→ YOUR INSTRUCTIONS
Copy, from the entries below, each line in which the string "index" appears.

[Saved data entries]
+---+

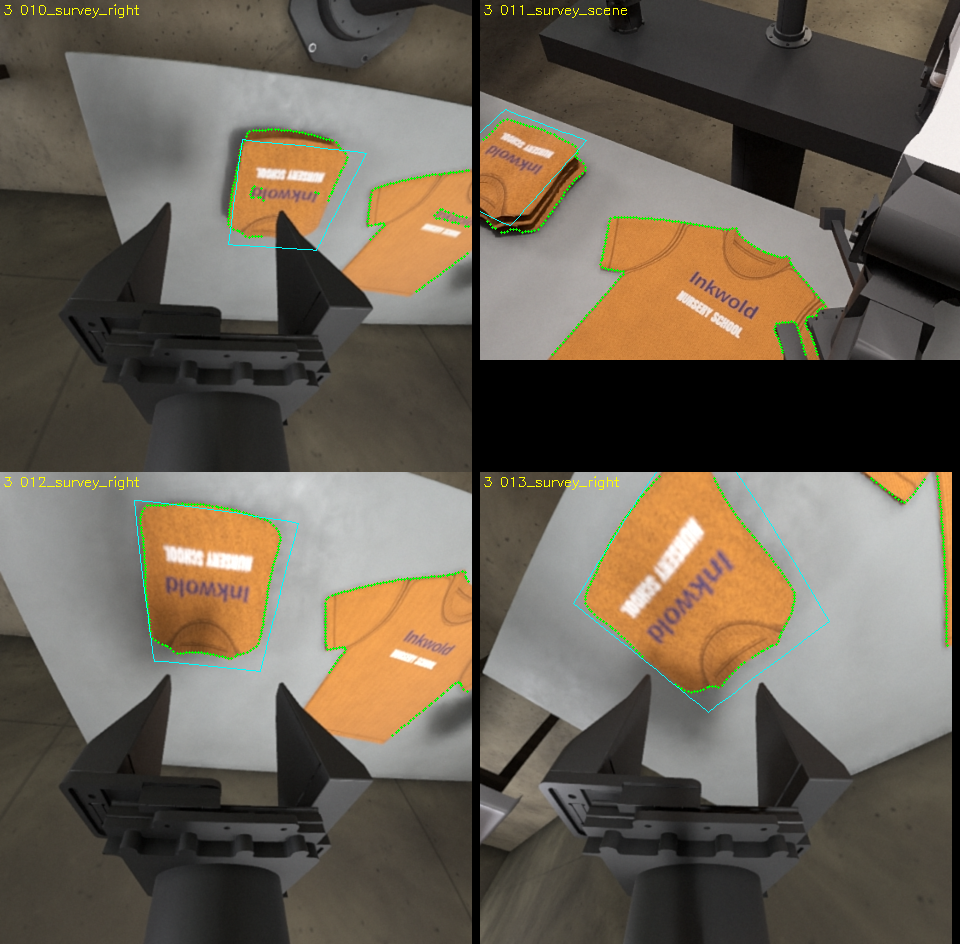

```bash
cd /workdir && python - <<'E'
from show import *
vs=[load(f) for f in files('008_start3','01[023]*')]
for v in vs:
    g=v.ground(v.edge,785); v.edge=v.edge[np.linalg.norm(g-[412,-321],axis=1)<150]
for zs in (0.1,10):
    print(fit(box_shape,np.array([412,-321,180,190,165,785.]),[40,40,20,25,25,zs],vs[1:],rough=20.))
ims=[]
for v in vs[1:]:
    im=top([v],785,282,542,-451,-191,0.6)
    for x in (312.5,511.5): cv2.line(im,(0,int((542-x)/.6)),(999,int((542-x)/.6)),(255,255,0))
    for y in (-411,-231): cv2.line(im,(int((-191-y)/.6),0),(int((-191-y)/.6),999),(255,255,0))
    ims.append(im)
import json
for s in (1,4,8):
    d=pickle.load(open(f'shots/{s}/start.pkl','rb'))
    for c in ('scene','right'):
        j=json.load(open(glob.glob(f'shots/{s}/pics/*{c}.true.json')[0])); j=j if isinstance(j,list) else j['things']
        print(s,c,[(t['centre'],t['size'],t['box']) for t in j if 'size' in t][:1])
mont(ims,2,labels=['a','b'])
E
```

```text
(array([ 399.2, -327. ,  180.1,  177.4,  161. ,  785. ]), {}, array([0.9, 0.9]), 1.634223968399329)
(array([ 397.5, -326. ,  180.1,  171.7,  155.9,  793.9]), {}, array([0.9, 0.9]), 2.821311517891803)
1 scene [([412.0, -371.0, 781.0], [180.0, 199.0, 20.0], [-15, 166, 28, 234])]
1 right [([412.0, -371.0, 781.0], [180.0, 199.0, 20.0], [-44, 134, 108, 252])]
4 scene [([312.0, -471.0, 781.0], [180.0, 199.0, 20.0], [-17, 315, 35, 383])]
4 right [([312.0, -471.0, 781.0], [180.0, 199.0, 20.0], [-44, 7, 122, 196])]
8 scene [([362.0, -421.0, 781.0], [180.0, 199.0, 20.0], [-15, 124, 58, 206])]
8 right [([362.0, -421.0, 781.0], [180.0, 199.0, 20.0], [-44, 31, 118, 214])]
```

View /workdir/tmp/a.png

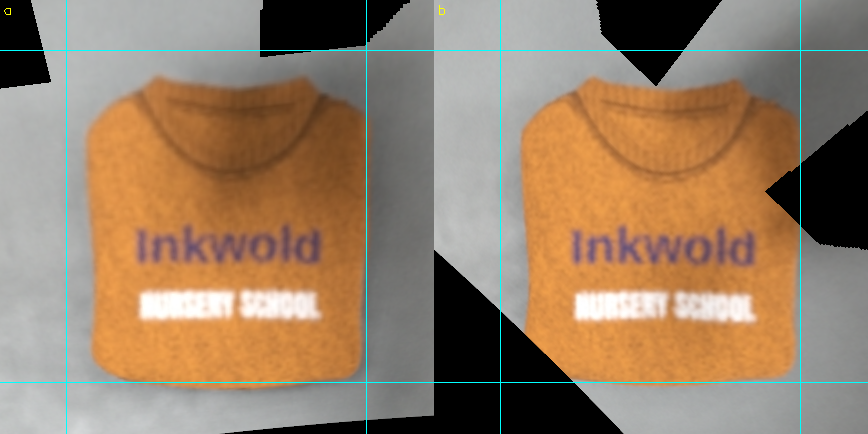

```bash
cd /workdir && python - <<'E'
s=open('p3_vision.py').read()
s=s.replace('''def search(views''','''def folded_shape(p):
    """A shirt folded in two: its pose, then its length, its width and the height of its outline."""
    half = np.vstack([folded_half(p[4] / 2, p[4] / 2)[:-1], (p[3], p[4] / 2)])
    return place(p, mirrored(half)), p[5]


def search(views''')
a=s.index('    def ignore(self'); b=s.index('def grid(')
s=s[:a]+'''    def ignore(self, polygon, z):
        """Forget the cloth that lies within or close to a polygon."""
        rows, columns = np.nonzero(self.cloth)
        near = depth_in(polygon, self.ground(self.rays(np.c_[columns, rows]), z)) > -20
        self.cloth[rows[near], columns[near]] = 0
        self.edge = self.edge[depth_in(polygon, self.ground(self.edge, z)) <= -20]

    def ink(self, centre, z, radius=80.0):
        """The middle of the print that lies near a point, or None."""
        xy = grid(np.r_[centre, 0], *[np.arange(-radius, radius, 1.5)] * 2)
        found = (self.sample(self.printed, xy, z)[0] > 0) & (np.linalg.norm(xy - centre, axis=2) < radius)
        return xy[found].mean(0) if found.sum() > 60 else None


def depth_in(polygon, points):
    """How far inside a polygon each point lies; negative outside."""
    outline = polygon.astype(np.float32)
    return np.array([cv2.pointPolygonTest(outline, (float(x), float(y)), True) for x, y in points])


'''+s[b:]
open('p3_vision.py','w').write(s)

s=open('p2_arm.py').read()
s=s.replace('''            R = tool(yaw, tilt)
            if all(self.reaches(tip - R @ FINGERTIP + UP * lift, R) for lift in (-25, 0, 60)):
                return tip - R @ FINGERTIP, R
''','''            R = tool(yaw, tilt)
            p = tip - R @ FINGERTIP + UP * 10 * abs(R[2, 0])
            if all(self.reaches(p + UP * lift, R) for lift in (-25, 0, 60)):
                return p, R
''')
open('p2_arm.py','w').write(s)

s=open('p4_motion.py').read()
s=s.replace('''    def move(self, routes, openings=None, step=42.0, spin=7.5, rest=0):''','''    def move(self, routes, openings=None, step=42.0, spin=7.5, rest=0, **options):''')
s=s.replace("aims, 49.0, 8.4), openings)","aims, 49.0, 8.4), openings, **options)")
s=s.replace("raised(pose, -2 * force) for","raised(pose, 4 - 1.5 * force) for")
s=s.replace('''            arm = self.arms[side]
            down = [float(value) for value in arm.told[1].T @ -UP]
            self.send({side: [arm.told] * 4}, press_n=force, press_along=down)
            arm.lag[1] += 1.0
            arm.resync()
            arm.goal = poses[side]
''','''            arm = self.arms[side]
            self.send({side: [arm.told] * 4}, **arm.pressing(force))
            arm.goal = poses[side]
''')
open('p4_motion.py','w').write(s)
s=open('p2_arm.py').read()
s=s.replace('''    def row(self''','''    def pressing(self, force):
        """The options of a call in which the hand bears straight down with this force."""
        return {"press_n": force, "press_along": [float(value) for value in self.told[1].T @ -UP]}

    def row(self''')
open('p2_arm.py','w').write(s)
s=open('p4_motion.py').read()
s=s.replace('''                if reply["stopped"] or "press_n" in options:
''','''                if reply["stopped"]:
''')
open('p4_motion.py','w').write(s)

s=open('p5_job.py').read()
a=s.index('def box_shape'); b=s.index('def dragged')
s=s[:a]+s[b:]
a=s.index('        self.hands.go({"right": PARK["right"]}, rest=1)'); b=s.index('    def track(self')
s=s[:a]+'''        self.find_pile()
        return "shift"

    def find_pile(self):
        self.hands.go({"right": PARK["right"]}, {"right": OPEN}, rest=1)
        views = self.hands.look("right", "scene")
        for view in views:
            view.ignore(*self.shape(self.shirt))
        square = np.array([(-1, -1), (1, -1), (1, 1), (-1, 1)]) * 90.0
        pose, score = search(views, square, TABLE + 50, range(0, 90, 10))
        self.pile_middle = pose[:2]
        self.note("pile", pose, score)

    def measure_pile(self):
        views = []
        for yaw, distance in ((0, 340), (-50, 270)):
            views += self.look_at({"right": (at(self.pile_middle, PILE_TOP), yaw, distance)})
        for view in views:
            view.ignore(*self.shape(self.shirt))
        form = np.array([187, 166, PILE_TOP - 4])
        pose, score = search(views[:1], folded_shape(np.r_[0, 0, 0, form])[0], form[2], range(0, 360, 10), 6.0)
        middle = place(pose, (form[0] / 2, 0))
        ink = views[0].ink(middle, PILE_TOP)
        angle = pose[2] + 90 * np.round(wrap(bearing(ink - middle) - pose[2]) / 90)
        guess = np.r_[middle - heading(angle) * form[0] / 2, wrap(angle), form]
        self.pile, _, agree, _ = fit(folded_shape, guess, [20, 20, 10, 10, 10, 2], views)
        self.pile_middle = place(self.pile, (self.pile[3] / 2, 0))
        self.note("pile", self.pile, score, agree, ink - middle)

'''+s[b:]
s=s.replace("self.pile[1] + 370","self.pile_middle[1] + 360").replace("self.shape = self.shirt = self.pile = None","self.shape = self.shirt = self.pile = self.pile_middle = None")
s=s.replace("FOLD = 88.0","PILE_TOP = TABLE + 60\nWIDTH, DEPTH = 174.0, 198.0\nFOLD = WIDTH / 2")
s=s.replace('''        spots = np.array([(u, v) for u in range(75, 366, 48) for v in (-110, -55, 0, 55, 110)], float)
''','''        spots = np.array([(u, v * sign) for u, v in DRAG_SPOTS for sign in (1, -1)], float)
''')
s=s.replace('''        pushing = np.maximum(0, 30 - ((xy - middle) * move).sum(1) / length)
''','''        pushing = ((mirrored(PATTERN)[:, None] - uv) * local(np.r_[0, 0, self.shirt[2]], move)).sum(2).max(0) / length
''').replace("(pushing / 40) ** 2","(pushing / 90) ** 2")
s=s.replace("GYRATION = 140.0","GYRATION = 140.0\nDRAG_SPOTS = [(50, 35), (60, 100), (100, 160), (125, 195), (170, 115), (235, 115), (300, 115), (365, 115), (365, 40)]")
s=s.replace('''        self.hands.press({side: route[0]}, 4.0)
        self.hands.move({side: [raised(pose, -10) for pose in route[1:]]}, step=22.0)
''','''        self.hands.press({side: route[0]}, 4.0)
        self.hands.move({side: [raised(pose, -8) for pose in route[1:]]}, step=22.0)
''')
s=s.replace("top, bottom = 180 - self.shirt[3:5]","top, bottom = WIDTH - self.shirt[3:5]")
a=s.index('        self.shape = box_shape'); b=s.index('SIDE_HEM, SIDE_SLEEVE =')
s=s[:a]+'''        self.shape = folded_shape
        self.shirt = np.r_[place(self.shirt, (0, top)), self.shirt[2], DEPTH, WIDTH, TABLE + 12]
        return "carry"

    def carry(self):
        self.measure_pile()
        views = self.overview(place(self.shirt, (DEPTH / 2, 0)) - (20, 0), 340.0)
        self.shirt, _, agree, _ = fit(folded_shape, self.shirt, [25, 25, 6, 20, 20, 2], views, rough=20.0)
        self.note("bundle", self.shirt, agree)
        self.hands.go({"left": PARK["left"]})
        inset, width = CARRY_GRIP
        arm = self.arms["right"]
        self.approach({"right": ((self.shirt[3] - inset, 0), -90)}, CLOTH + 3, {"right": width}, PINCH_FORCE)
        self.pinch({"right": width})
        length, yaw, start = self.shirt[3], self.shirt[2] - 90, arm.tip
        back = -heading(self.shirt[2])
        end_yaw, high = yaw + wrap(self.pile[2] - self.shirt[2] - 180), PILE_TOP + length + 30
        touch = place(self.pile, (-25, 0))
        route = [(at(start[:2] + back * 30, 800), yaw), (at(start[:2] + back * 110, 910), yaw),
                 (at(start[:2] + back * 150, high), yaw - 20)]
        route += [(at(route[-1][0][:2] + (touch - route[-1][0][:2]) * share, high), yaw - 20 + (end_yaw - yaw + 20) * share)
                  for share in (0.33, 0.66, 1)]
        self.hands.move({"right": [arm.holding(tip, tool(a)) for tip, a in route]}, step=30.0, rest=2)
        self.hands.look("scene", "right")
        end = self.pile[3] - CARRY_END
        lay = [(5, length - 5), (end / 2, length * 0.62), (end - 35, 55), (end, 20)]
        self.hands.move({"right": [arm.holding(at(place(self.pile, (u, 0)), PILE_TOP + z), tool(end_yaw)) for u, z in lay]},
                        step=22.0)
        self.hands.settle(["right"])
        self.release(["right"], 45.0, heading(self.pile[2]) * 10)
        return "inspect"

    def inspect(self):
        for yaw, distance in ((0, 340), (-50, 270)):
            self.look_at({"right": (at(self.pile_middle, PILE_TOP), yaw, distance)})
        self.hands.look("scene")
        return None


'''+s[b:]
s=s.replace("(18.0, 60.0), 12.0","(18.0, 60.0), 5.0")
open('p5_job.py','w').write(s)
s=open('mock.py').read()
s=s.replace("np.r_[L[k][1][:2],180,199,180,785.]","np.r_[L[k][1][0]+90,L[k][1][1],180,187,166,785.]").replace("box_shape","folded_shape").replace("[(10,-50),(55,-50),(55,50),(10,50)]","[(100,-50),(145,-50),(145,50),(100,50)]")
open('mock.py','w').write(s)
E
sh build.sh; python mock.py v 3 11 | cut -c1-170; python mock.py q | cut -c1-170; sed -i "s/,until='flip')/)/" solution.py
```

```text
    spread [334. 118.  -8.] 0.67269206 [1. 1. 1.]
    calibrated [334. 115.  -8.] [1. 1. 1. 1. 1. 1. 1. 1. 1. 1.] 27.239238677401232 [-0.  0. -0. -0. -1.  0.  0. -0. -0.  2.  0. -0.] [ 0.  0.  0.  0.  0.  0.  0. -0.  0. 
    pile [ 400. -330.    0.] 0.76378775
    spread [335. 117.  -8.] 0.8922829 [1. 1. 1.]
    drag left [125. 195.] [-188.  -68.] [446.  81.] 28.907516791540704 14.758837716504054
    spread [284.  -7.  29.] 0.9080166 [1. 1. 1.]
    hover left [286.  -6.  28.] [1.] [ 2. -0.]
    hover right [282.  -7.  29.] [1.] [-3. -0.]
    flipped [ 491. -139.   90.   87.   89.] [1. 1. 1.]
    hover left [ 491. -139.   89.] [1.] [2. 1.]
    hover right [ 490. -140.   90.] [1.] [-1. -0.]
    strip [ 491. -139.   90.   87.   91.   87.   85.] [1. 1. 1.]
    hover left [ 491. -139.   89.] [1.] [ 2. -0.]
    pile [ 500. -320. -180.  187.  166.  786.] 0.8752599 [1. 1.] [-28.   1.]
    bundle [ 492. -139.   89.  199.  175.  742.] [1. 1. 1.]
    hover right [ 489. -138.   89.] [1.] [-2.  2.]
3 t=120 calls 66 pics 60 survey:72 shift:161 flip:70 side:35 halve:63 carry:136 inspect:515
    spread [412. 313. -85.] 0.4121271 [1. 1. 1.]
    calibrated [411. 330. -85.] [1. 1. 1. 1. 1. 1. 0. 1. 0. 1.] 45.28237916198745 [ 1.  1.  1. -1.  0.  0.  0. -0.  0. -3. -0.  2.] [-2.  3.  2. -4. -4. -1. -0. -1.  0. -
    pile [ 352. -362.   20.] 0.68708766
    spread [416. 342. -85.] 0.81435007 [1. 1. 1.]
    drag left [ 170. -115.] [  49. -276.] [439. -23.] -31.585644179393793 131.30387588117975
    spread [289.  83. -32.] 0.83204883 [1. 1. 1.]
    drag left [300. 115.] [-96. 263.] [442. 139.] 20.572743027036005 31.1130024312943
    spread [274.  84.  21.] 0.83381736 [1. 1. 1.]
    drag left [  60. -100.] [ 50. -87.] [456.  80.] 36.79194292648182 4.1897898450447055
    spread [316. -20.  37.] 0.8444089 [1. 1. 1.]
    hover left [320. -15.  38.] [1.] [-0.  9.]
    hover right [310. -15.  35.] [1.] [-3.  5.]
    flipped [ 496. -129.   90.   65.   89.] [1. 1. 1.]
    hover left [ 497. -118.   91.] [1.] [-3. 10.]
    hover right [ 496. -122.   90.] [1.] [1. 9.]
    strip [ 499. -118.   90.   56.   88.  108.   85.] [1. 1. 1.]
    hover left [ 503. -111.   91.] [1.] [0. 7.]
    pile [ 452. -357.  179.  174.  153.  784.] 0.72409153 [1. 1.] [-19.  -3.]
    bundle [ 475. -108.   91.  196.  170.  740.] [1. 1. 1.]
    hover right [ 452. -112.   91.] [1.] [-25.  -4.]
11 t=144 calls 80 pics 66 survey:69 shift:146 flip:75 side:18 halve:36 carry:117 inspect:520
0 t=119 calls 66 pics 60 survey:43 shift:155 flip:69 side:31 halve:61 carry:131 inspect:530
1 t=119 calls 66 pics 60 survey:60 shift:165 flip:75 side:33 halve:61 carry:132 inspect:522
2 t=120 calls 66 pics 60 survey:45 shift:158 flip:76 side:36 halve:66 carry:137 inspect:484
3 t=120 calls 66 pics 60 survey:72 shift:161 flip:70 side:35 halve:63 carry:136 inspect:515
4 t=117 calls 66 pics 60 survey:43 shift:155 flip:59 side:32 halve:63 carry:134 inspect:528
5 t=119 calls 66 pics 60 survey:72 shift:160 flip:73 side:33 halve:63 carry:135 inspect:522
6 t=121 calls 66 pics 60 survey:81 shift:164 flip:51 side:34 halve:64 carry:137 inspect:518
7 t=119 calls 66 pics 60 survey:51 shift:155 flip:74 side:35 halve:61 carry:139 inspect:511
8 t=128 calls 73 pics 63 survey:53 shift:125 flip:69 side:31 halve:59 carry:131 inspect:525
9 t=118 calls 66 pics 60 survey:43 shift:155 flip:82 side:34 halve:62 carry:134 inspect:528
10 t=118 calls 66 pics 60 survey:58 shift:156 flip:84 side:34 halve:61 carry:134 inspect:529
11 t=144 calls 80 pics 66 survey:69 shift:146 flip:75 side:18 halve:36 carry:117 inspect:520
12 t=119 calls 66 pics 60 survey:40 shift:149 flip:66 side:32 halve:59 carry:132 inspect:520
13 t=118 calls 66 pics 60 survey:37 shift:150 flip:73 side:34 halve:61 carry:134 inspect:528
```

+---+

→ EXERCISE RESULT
a=s.index('    def ignore(self'); b=s.index('def grid(')
a=s.index('def box_shape'); b=s.index('def dragged')
a=s.index('        self.hands.go({"right": PARK["right"]}, rest=1)'); b=s.index('    def track(self')
a=s.index('        self.shape = box_shape'); b=s.index('SIDE_HEM, SIDE_SLEEVE =')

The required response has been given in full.